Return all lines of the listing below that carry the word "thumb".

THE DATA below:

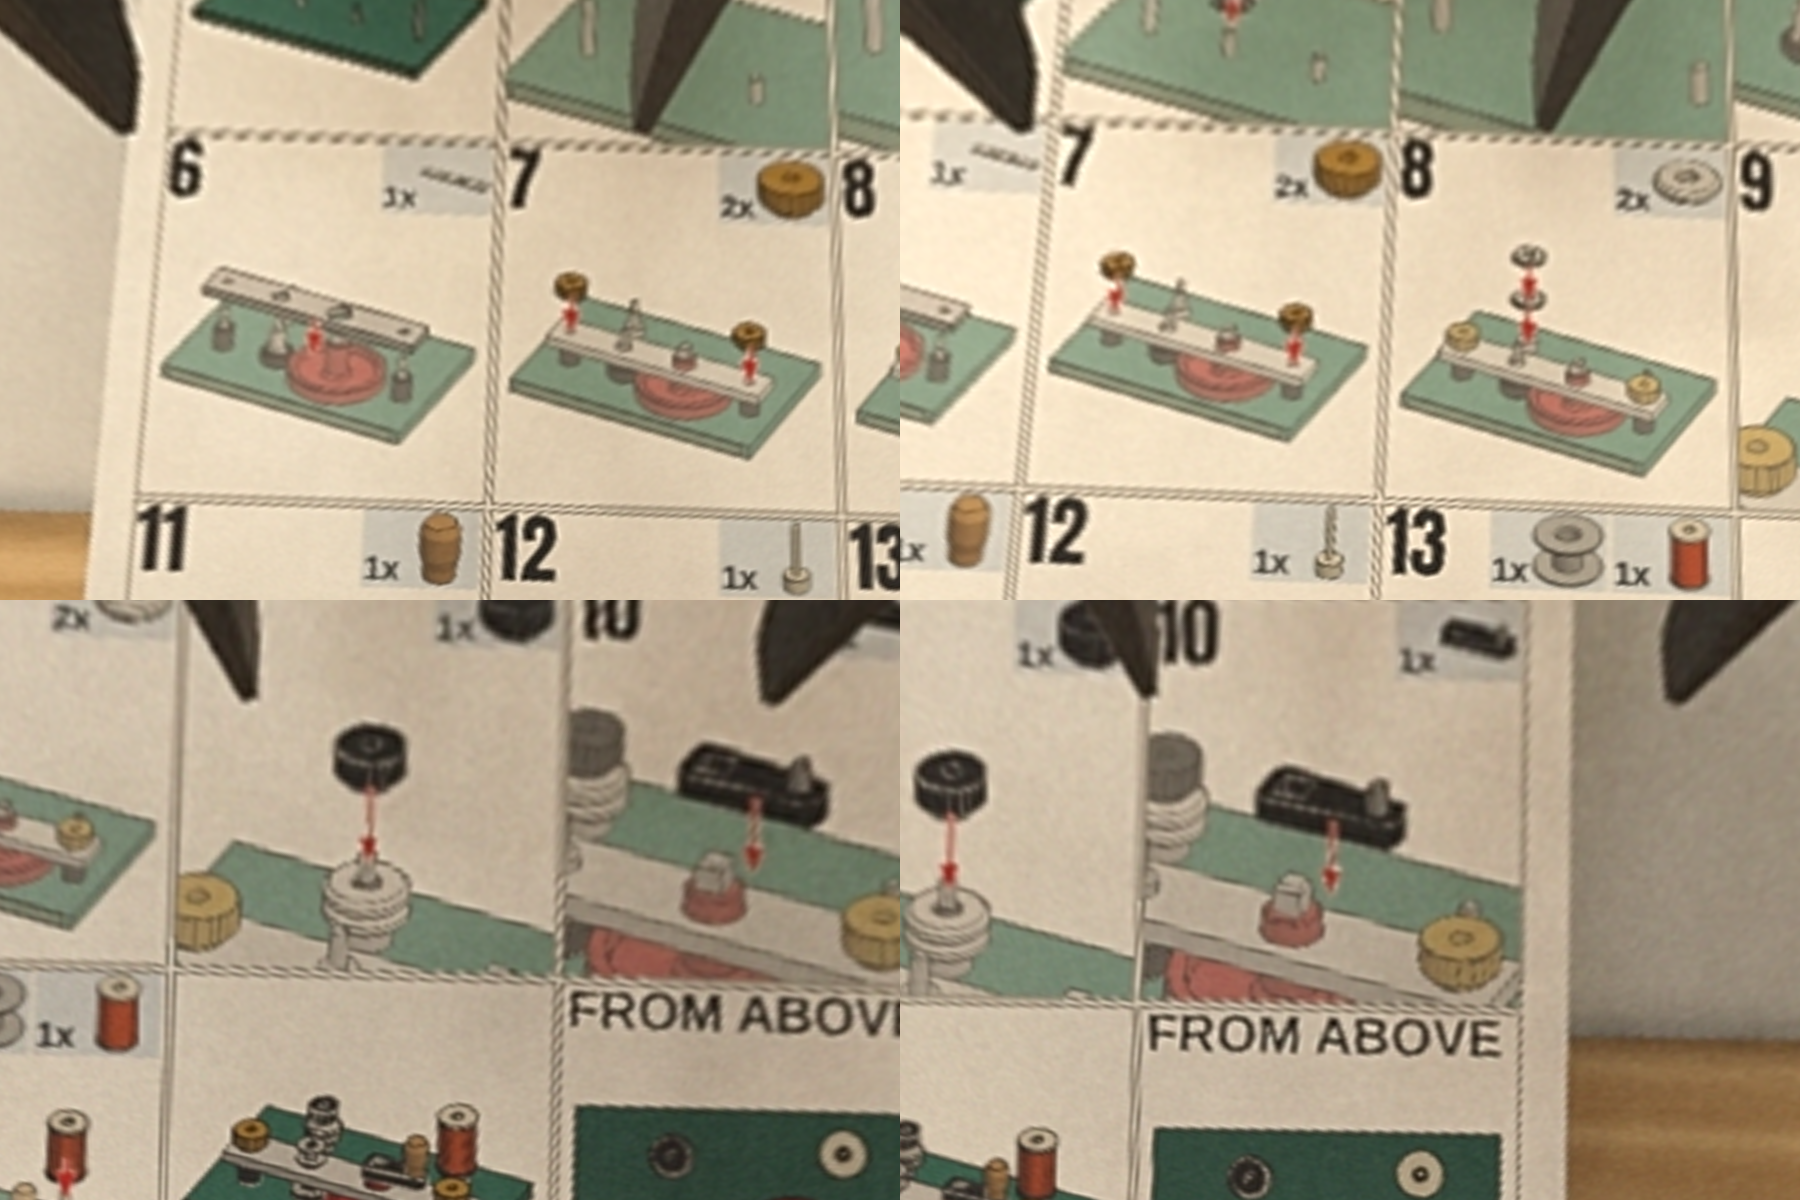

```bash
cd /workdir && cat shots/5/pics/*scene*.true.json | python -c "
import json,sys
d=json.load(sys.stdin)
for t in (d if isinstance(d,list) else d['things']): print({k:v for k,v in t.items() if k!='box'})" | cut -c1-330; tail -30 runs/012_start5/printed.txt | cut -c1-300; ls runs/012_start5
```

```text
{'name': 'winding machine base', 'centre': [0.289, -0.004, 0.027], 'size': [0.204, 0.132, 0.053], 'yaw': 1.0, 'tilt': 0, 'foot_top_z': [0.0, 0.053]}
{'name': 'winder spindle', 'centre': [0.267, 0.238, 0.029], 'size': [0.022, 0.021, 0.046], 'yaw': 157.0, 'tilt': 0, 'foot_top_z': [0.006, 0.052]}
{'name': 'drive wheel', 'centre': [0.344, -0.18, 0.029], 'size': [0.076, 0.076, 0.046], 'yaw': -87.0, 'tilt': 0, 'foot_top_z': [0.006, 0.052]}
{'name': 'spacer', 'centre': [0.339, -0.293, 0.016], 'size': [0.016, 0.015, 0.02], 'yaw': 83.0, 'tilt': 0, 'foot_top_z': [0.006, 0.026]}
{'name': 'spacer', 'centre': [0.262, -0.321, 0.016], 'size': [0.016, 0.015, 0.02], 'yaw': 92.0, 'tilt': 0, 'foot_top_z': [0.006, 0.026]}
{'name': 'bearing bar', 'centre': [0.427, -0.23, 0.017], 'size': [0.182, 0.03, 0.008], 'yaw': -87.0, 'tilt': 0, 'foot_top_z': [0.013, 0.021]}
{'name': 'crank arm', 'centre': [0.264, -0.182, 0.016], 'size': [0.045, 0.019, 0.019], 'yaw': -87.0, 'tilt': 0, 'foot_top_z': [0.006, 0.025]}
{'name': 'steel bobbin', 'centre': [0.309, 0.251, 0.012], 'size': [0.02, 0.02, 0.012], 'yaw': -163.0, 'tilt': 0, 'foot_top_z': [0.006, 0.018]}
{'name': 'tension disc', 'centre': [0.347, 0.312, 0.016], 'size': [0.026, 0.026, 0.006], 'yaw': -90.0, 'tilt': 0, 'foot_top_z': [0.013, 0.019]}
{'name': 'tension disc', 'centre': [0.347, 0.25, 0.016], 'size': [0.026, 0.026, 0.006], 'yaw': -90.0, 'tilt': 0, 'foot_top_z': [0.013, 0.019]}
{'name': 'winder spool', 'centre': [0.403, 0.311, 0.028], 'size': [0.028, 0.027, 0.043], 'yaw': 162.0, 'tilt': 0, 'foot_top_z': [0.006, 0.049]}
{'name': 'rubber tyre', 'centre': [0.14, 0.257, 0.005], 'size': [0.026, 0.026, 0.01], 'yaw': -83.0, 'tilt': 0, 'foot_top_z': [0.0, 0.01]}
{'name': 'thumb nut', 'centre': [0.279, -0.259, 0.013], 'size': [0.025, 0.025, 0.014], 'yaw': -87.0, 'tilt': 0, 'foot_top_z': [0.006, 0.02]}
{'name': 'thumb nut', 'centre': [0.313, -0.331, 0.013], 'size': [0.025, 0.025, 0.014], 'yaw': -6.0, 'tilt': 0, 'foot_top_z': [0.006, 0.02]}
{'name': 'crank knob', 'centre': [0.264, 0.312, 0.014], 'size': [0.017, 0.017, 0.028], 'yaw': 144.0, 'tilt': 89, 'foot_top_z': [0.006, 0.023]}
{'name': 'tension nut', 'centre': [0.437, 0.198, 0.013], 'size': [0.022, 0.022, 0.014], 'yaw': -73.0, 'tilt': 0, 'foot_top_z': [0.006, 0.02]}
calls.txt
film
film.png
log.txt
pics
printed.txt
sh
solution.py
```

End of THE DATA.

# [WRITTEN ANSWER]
{'name': 'thumb nut', 'centre': [0.279, -0.259, 0.013], 'size': [0.025, 0.025, 0.014], 'yaw': -87.0, 'tilt': 0, 'foot_top_z': [0.006, 0.02]}
{'name': 'thumb nut', 'centre': [0.313, -0.331, 0.013], 'size': [0.025, 0.025, 0.014], 'yaw': -6.0, 'tilt': 0, 'foot_top_z': [0.006, 0.02]}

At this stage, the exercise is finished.